Men, MILFs, and the Madonna-Whore Complex

Eira and I are home from our trip to Israel (I’ll try to write something about that soon). We’re off to Montana on Sunday, so the summer travels aren’t entirely concluded.

I do have a quick piece up at Good Men Project today: The Real Meaning of MILFs. Excerpt:

Though we had planned to have a home birth, in the end my wife needed a Cesearean in the hospital. (Our daughter was wedged into a breach position, and few obstetricians will support a vaginal breach birth these days.) I was at my wife’s side during the procedure, holding her hand and whispering encouragement, while watching with great interest as the surgeons did their work—blood and viscera galore.

I got to see the amazing moment Heloise was pulled (butt first, of course) from my wife’s body. I was there when our daughter latched on for the first time to Eira’s breast. I was awed and humbled by what I saw. And though I wasn’t turned on by watching the birth and the 15 months of subsequent breastfeeding, witnessing my wife’s transition into motherhood did nothing to reduce my attraction to her. That doesn’t make me unusual or heroic.

Read the whole thing. For an older piece on a similar subject, here’s my 2005 blog post Men, Childbirth, Lust.

5 thoughts on “Men, MILFs, and the Madonna-Whore Complex

  1. I think Furry Girl got it seriously wrong when she talked about “pedophilia”. If she had called it “exploiting your child as a prop in pornographic pictures” it would have been better. But the baby itself wasn’t sexualized.

    However, it’s an intriguing argument. There are women out there calling themselves “lactivists” who are insisting that women should have the right to breast-feed babies in public–even up to toddler age–without it being considered a sexual display. And if that right isn’t given to them, they say it demeans women by forcing them into hiding. I know there’s a fight going on between some of these women and Facebook in particular, about whether pictures of women nursing babies should be allowed there. So if that’s innocent, is it still innocent when a porn star does it, given that she’s got a history of displaying her breasts for sexual reasons? Or maybe we should regard the images of the porn star with her baby as non-sexual, and the rest of the time she can be as sexual as she (and we) want. But then, does the presence of a suckling baby change the entire mood? It’s a challenge, that’s for sure.

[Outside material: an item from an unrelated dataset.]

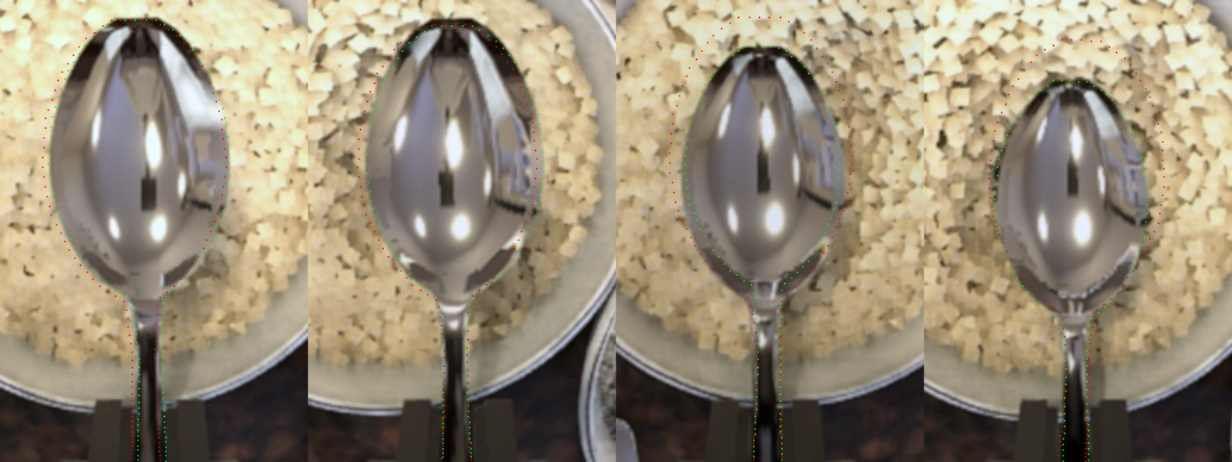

    I’m having trouble with the new setup here. I wish there could be a clear indication of yes, your response went through (or is being held for moderation) or no, it didn’t. About to hit “submit” again. Sigh.

  2. I am not proud to say that while I am happily the lover of a MILF, there are certain effects of childbirth that can really mess with a woman’s MILFitude.

    The transformations of a woman’s body can include excessive weight gain beyond what is prescribe or needs to persist afterwards.

    Breastfeeding has been known to transform ample and firm breasts into pendulous loose sacks.

    A loving partner may /should accommodate to these changes with appreciation that what is demanded of them is support and validation for the person who has experienced these changes and continues to pay a price for being the agent of an incredibly courageous, life-giving process.

    Now, I love me some mommy-tummy, but I can’t deny that my socialization has, in a previous marriage, driven me to view these changes as a cost in terms of physical attractiveness.

    Though I struggled to rise above my impulses, I doubt I was fully successful in concealing the effect on my desire.

    I hope if I had it to do again, I wouuld do better.

  3. Randomizer, age eventually takes its toll on “ample and firm breasts” whether or not they’re attached to a pregnant (or nursing) woman.

  4. Yes, Mythago, and I believe that whatever issues we had with body changes were the least of the life changes we were failing to negotiate.

    The physical changes would have been surmountable if we had a better basis for honest communication. I, to this day, don’t know from her own words, how these aspects of the experience effected her.

    That lack of intimacy, more than the physical ravages of birth etc. Were what ultimately undid us.

    I think her sense of desirability and also her desire and more broadly her grasp of her sense of self vanished in a haze of future shock and exhaustion at the same time.

    It’s practically cliche, but the beginning of parenthood, for various reasons, spelled the end of our connection, our sex life and ultimately our marriage. Fifteen years later she still defines herself in relation to the kids and I fear that when the nest is empty, she will be truly lost. Sad story.